I carabinieri del NOE e i finanzieri del Comando provinciale della Guardia di Finanza di Taranto hanno dato esecuzione ad un ordinanza di custodia cautelare per 13 persone (10 in carcere e tre domiciliari), al sequestro di due automezzi nonché al sequestro per equivalente di più di 200 mila euro, disposti dal GIP del tribunale di Lecce, su richiesta della locale procura della Repubblica – Direzione Distrettuale Antimafia a carico di diverse persone ritenute responsabili di associazione delinquere finalizzata allo smaltimento di rifiuti e riciclaggio.
Gli arrestati sono: Claudio Lo Deserto, 65 anni di Lecce; Palmiro Mazzotta, 74 anni di Surbo ma originario di Carmiano; Luca Grassi, 48 anni, di Lecce; Oronzo Marseglia, di 57 anni di San Vito dei Normanni (Brindisi); Roberto Scarcia, 66 anni, di Taranto; Luca Di Corrado, 32 anni, di Taranto; Davide D’Andria, 40 anni, di Taranto; Francesco Sperti, 56enne di Manduria; Salvatore Coscarella, 76 anni di Cosenza; Nestore Coseglia, 55 anni di Marano di Napoli.

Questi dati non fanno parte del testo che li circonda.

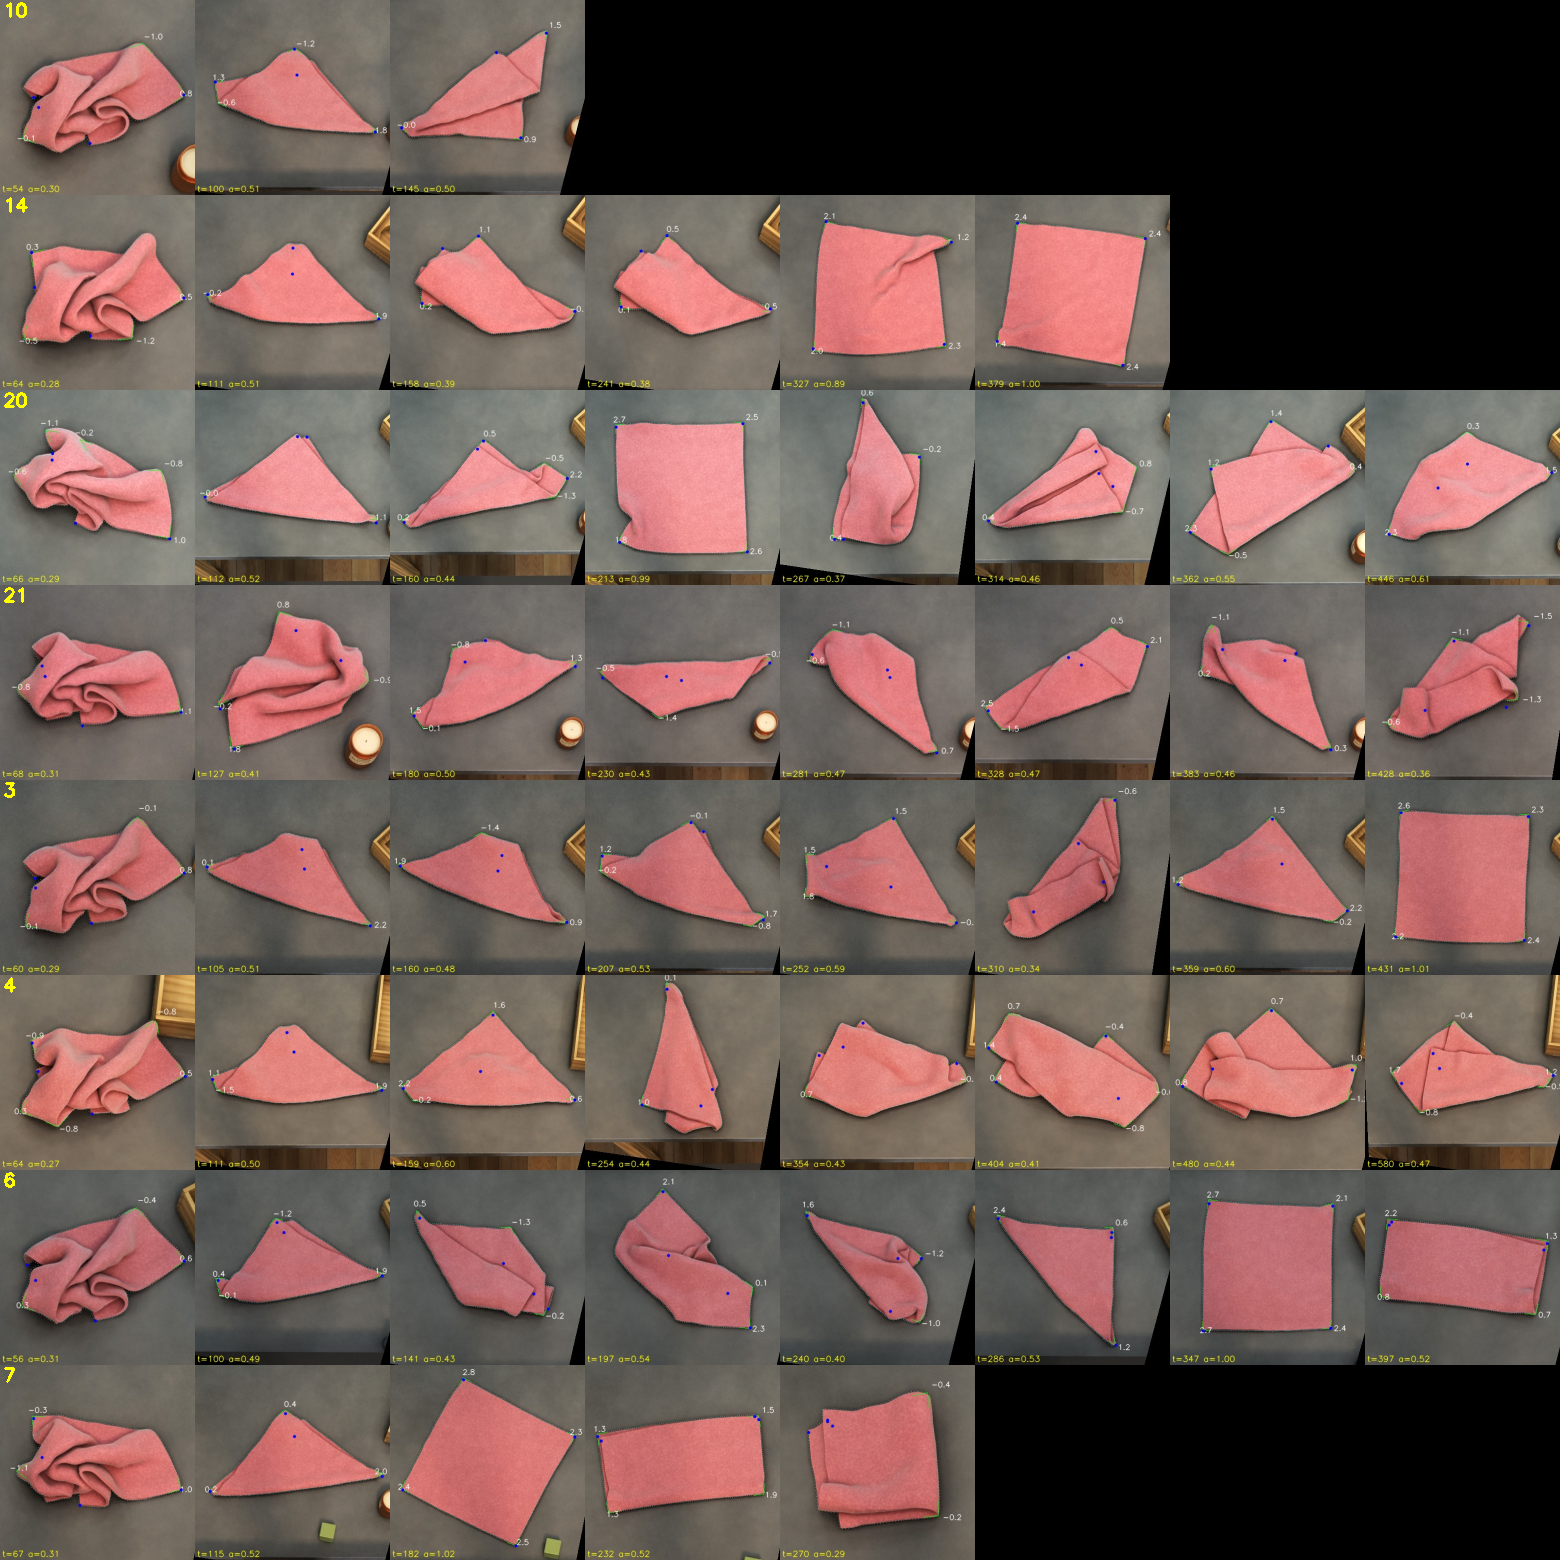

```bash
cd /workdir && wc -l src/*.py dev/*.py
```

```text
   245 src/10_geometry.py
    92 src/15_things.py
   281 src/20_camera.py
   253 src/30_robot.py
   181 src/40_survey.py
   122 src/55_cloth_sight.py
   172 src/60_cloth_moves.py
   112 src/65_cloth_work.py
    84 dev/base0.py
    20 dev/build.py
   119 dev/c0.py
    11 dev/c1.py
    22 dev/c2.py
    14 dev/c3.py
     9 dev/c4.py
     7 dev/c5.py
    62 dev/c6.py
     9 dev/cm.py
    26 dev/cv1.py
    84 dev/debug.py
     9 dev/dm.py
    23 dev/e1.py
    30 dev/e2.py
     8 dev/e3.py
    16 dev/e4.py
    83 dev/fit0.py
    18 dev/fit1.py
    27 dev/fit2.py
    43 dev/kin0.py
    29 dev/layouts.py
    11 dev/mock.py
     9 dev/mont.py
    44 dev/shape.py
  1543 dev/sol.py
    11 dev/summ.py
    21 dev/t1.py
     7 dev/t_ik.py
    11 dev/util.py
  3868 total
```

Agli arresti domiciliari sono, invece, finiti: per Franco Giovinazzo, 31 anni, di Siderno, (Reggio Calabria); Antonio Li Muli, 51 anni, di Palermo; Biagio Campiglia, 42 anni, di San Pietro al Tanagro (Salerno).
TORINO – CASERTA – LECCE
L’indagine, convenzionalmente denominata “All black”, e che vede indagate a vario titolo 44 persone di una società campana di trattamento dei rifiuti, coordinata dalla procura della Repubblica-DDA di Lecce, deriva dalla riunione di due distinte attività investigative eseguite dai carabinieri del NOE di Torino e Lecce e dai finanzieri del Nucleo di Polizia Economico Finanziaria della Guardia di Finanza di Taranto, che pur partendo da presupposti diversi convergevano su alcuni indagati.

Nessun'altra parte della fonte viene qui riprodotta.